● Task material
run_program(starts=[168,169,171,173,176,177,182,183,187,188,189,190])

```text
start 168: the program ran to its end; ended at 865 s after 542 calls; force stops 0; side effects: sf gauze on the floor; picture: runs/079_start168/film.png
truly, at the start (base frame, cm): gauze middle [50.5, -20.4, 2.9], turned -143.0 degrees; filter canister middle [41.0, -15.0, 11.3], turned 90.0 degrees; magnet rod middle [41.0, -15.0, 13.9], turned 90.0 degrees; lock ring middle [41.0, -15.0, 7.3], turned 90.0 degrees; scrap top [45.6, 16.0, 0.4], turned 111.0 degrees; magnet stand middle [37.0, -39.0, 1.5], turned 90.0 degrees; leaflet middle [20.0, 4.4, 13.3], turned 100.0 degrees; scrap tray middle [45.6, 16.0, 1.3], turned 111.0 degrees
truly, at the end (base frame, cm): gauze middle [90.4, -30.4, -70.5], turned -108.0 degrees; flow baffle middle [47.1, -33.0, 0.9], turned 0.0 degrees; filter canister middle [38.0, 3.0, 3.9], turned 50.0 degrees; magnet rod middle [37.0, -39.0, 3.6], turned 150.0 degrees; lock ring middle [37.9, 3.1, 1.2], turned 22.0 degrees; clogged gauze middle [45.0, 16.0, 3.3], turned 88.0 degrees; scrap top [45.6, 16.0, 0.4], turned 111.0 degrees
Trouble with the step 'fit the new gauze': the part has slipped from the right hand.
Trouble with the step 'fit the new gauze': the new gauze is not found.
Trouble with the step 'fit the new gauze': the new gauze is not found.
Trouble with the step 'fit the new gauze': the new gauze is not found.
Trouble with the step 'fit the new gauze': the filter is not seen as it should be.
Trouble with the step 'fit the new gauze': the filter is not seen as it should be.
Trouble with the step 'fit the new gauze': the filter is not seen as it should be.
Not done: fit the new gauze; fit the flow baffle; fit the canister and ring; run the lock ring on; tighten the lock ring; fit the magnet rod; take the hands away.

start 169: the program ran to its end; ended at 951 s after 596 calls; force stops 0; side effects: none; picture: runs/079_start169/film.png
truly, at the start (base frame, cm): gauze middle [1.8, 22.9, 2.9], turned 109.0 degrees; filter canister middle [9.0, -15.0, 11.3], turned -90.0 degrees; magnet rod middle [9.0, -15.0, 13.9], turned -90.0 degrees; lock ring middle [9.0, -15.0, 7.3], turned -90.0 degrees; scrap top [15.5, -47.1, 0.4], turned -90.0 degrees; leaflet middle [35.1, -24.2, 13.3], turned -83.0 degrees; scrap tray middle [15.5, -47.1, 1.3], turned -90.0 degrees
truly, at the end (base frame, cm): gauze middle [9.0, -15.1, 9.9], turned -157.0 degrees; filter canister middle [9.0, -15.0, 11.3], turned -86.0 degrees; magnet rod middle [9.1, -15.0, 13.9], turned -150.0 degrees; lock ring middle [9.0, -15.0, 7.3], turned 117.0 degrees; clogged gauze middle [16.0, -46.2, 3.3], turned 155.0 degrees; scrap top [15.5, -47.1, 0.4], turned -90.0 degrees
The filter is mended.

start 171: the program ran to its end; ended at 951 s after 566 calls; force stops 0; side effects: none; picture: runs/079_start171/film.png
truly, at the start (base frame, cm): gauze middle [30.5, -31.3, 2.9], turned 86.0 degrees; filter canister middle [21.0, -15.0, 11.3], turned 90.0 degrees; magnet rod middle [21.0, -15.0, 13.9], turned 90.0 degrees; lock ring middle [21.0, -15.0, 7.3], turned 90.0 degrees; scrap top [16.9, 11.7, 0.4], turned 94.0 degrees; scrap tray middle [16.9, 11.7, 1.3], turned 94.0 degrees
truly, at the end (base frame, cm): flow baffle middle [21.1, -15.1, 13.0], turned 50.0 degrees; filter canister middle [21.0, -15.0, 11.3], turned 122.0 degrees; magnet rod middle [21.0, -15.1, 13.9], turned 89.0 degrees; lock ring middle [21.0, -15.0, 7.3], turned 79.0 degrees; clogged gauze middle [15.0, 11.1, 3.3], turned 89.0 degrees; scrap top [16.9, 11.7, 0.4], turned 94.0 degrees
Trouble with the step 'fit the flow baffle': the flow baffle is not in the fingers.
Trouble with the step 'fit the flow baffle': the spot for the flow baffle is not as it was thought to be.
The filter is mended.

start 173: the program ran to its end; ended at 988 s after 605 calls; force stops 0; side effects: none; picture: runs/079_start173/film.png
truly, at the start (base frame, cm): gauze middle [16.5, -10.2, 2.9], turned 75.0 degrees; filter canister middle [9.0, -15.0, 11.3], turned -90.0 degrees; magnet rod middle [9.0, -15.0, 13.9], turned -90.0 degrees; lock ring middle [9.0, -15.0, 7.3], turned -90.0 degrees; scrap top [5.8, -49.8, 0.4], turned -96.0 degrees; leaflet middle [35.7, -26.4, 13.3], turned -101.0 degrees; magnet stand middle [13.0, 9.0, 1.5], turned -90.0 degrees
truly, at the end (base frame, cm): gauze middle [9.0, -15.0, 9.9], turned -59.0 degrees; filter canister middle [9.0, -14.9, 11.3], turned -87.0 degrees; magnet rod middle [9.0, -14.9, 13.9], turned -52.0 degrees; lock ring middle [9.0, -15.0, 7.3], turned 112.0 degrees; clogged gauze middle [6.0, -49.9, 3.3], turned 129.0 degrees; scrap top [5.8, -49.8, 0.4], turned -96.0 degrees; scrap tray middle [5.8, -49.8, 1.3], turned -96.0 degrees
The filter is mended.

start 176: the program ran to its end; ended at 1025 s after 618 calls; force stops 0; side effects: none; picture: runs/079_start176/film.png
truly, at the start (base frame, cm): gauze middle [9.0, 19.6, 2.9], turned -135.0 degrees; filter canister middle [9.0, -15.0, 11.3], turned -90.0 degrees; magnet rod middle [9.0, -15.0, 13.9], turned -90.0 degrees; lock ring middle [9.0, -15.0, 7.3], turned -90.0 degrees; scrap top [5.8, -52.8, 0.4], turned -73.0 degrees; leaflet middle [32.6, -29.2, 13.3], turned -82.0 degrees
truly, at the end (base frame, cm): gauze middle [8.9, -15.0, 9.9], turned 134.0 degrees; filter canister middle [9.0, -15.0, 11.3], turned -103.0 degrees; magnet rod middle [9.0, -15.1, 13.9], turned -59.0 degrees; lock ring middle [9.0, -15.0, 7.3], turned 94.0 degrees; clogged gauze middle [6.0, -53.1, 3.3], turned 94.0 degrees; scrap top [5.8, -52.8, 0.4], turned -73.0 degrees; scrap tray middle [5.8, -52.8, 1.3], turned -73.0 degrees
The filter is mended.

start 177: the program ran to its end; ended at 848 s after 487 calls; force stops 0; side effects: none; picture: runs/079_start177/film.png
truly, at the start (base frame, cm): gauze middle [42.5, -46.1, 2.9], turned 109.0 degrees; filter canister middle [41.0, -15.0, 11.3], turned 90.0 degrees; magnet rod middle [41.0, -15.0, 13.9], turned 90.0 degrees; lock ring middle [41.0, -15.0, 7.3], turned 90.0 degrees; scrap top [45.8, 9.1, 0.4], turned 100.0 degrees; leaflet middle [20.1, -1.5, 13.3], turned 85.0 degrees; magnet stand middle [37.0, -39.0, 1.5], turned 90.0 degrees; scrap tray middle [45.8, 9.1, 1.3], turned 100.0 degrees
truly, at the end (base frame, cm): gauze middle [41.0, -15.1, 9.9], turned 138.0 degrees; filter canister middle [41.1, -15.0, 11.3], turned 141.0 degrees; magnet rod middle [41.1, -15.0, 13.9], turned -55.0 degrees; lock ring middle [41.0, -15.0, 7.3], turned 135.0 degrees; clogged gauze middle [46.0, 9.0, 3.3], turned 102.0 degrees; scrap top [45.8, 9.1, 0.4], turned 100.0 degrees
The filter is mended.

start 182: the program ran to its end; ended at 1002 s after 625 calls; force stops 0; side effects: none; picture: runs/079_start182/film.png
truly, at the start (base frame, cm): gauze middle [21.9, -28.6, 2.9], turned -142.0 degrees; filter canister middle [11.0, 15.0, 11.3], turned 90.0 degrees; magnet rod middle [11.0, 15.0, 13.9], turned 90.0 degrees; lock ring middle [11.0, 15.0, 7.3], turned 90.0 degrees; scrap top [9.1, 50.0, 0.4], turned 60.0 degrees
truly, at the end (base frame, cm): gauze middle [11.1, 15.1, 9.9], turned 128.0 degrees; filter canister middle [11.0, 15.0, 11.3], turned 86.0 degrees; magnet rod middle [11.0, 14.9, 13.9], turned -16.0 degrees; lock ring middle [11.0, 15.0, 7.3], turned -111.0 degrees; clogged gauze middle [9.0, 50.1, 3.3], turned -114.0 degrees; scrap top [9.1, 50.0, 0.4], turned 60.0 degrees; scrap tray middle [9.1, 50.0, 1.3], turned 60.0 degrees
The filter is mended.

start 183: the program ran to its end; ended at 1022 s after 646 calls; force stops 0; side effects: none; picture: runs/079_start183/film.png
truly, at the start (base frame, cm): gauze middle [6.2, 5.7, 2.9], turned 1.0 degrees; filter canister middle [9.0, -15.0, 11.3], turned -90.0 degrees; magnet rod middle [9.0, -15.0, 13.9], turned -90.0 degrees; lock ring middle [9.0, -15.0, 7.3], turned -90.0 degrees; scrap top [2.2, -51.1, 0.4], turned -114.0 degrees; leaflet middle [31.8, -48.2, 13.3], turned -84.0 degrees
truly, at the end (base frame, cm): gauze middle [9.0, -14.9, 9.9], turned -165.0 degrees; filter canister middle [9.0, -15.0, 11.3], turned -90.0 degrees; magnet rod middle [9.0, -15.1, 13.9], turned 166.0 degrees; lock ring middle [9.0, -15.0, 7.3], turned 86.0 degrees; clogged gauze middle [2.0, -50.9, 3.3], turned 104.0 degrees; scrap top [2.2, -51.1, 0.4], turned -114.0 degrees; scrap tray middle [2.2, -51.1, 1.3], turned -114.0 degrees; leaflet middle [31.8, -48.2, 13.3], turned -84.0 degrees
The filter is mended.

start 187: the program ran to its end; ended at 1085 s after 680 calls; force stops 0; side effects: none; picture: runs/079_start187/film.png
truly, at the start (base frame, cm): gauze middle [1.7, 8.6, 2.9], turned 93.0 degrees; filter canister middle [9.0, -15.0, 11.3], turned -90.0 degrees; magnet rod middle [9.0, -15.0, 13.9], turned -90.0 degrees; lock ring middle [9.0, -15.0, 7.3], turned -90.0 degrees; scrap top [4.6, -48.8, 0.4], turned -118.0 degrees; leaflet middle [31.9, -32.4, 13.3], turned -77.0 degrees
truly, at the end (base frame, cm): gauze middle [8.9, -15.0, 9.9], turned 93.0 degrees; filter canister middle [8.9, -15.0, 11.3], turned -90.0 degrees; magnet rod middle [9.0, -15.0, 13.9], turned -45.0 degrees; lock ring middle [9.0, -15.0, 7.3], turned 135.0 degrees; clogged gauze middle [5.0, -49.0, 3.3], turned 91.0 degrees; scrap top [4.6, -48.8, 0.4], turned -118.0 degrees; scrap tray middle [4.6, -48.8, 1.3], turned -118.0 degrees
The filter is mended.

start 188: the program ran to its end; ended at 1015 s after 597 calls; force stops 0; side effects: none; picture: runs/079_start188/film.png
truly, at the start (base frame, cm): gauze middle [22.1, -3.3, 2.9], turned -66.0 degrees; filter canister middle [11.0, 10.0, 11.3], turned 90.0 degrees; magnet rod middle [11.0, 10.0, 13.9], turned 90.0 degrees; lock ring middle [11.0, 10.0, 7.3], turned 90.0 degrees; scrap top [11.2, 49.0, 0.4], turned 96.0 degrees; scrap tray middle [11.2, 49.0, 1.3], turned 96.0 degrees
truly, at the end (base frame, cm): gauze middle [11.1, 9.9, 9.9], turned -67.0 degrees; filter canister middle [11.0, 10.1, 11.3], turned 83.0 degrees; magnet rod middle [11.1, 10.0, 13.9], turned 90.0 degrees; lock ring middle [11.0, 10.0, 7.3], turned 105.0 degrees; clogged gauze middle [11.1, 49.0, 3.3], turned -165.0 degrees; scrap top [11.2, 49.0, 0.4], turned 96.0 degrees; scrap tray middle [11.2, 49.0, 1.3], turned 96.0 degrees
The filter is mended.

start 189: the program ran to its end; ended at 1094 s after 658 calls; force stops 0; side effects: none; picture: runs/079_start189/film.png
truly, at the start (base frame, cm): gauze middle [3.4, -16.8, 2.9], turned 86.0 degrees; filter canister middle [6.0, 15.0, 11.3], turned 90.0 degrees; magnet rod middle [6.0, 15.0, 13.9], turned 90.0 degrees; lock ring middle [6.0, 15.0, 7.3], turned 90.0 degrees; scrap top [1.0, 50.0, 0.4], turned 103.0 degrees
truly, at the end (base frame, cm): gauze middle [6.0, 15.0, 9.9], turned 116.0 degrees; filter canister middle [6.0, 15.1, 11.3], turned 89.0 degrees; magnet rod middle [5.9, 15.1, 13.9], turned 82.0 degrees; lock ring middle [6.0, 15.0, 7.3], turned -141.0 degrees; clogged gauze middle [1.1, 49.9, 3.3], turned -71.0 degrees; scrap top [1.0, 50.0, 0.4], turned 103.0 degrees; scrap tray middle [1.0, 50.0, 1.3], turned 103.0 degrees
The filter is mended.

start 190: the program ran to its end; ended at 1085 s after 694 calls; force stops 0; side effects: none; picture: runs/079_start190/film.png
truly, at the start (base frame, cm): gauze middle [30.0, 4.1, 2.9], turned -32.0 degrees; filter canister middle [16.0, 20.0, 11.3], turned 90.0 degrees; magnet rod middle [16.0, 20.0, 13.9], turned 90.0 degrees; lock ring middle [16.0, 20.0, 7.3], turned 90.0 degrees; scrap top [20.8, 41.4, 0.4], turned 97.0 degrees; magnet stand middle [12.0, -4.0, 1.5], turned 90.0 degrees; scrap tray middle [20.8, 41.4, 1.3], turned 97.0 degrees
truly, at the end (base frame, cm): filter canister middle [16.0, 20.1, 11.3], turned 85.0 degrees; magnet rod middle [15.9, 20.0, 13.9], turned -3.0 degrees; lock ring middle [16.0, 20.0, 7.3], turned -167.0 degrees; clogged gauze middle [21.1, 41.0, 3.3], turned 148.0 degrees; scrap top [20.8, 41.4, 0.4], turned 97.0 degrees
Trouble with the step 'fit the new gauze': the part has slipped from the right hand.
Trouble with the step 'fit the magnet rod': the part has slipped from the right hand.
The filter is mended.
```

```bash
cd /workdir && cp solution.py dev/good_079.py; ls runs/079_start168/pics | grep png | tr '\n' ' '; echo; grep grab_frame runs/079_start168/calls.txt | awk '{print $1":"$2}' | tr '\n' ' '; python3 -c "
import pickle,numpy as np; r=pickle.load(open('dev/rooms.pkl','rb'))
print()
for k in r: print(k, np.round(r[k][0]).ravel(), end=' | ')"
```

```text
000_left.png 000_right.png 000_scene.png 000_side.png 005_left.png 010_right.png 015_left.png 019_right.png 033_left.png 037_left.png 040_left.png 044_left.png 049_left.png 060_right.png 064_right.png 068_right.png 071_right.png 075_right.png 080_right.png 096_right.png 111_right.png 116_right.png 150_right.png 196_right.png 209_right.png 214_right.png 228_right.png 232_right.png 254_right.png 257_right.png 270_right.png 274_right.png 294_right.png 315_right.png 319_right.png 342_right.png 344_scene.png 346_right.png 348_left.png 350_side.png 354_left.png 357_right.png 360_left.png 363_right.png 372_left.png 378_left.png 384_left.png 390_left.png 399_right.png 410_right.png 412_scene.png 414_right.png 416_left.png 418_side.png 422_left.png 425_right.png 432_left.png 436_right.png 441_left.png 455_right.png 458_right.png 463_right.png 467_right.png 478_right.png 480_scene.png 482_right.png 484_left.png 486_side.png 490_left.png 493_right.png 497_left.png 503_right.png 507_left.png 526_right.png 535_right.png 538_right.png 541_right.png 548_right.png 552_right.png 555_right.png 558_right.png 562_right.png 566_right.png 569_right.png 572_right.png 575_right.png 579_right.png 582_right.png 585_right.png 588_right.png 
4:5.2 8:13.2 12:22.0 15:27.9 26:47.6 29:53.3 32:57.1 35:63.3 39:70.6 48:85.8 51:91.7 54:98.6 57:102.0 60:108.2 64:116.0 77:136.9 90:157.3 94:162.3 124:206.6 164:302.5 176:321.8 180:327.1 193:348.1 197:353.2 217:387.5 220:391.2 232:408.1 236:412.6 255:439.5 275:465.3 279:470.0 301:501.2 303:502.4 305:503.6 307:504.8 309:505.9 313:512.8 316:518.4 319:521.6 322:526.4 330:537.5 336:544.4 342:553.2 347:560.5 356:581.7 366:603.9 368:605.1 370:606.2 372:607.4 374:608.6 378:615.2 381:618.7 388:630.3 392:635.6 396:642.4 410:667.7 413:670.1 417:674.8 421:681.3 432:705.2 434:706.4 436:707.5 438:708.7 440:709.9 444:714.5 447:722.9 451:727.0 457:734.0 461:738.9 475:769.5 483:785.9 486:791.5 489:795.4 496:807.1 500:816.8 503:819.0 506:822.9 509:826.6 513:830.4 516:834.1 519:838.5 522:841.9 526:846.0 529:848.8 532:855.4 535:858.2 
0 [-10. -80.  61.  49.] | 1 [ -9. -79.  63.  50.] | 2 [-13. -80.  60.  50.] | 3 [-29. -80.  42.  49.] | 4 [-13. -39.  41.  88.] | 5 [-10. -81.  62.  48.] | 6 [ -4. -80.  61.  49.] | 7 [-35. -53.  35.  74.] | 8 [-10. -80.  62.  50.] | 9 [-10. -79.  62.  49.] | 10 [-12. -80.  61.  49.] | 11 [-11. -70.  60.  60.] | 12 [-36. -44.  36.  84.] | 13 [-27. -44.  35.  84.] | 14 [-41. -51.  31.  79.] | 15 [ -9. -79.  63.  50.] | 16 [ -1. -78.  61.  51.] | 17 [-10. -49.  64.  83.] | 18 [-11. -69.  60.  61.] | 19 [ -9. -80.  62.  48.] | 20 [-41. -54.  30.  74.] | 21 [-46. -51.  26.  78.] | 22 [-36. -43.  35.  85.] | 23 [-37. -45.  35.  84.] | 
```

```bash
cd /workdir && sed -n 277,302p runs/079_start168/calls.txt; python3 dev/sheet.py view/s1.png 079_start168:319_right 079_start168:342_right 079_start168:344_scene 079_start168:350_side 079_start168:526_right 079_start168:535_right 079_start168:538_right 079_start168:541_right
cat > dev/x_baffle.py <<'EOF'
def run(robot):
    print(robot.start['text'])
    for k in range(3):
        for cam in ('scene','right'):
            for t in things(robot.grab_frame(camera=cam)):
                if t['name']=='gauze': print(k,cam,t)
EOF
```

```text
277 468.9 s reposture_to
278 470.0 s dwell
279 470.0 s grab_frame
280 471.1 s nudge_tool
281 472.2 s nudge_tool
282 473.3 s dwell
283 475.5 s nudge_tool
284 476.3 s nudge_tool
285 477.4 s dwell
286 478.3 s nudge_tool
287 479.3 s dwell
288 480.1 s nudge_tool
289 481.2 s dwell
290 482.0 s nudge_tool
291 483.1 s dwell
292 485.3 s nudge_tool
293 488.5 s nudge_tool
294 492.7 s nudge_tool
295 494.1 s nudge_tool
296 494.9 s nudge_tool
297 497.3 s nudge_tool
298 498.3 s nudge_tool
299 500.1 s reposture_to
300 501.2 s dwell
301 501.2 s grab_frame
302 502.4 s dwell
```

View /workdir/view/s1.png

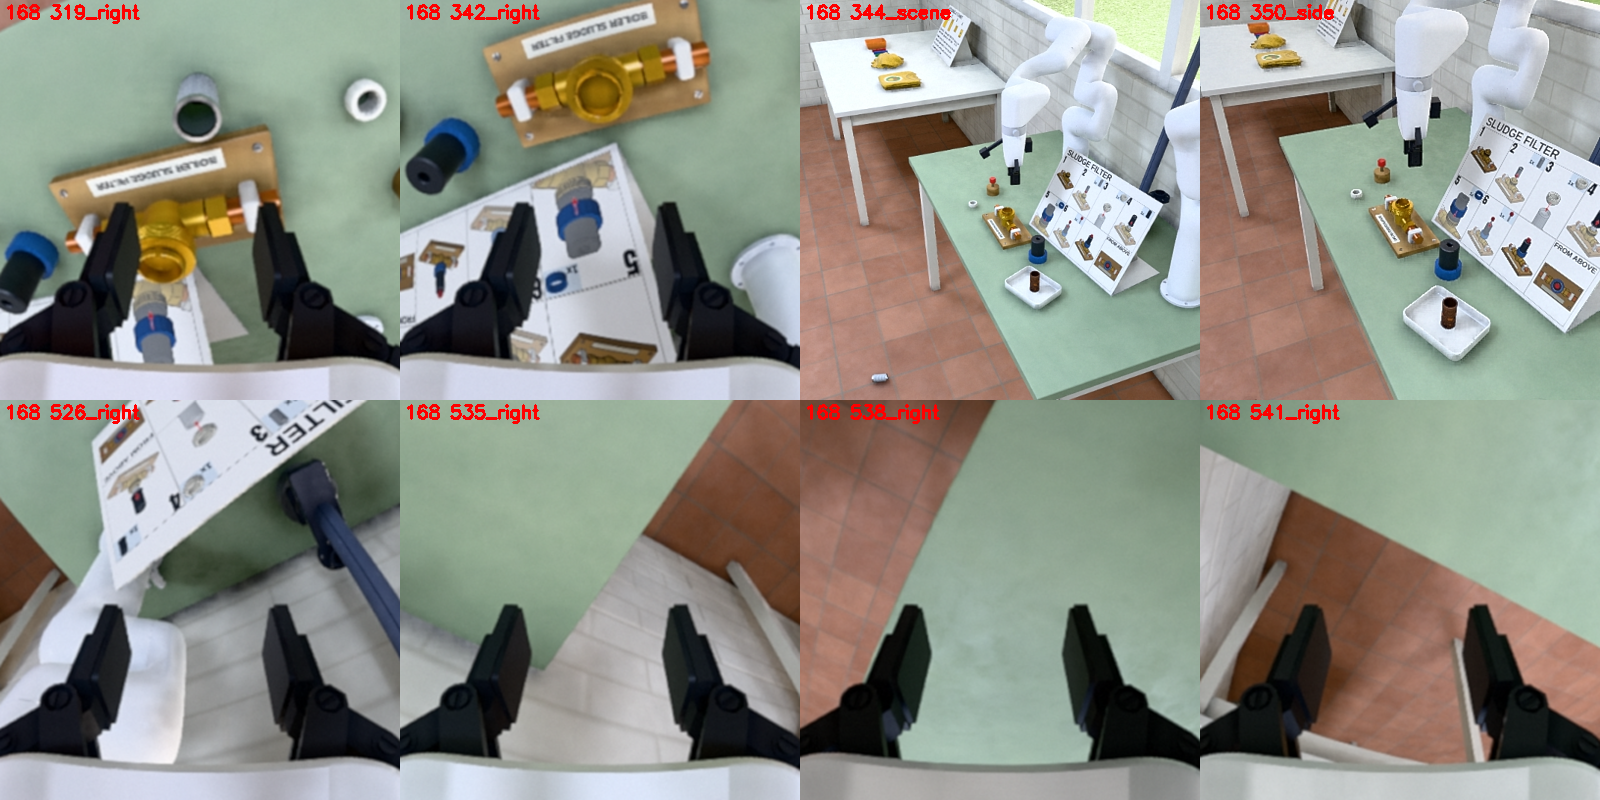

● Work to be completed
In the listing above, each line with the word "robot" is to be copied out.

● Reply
def run(robot):
    print(robot.start['text'])
            for t in things(robot.grab_frame(camera=cam)):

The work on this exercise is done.